On August 16, 2021, the president signed the Petroleum Industry Act, 2021 (PIA) into law, 13 years after it was introduced as a bill. Previous attempts failed to reach agreement on terms that satisfied various industry stakeholders. The PIA replaces several outdated oil laws and targets improved governance, transparency, and efficiency in the sector—Nigeria’s main source of export earnings. It aims to reverse a longstanding decline in oil and gas investment and production. The PIA’s key provisions include replacing the state-owned oil firm with a profit-driven company and creating two regulators for the upstream sector and the midstream and downstream sectors.
Our View
The Petroleum Industry Act is a step in the right direction for oil and gas and the wider economy. However, during next six months, as changes are made in the background, oil developments will remain led by global prices and local production. Beyond that, a more profit-driven national oil firm should help eliminate the organization’s costly fuel-import subsidies that drain fiscal resources, and the separation of operations and regulation will help counteract corruption, increasing efficiency. However, Nigeria’s weak institutional capacity means the PIA is unlikely to fully deliver on its aims.
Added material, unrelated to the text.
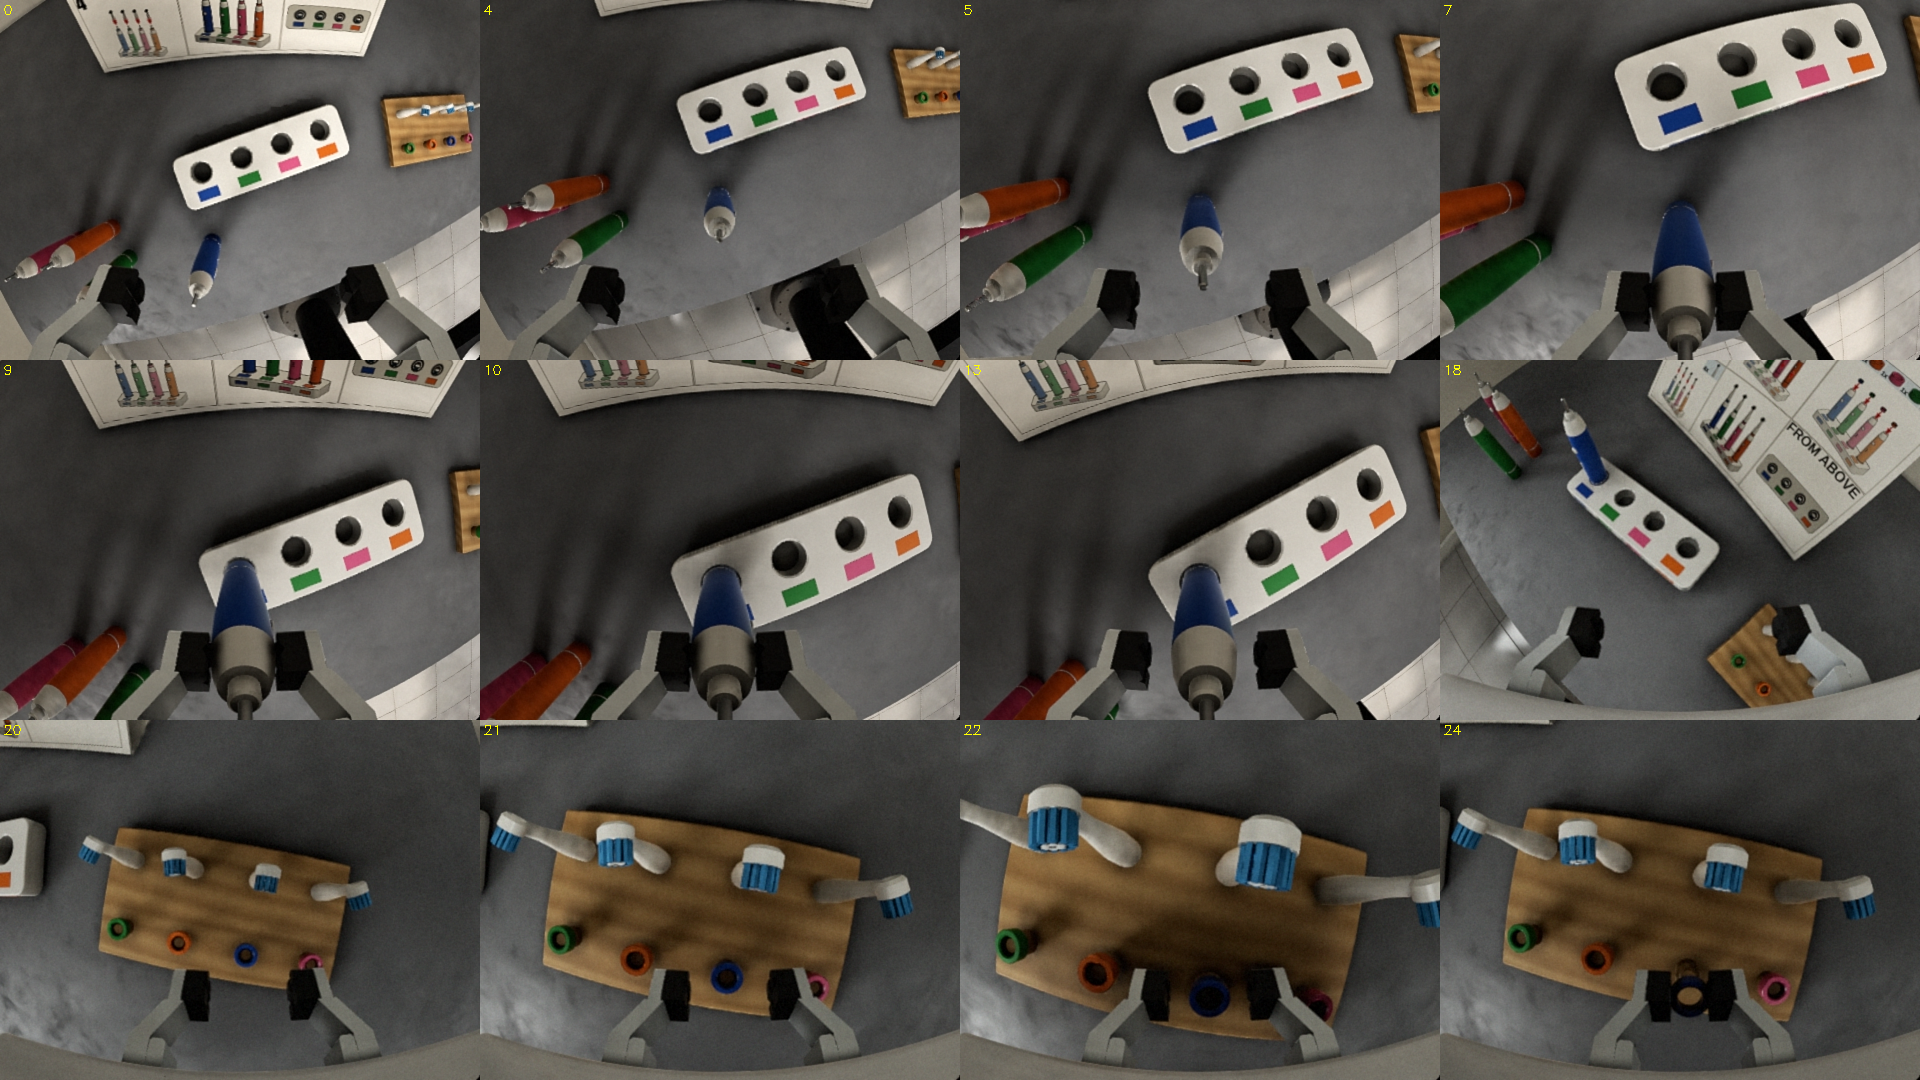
Additionally, a new global shift toward greener energy production means Nigeria’s sluggishness to adopt the PIA may have cost it the chance to transform the sector in time to benefit substantially from a functional oil market. Also, it is likely that grievances around compensation deemed to be too low will trigger a resurgence in unrest in the oil-producing Niger Delta—leading the government to address this through protracted negotiation. Nonetheless, our base case is that the PIA will modestly but noticeably boost the sector and broader demand growth in 2023 and onward.
Business Implications
While most companies are unlikely to see a meaningful change in opportunities, firms should track oil and gas-related investments that may be announced as a result of the Petroleum Industry Act and, where possible, assess scope to supply industry players. Still, monitor sentiment in the Niger Delta, with particular focus on the threat of militancy that may stifle oil output and government revenues or create ad hoc route-to-market risks.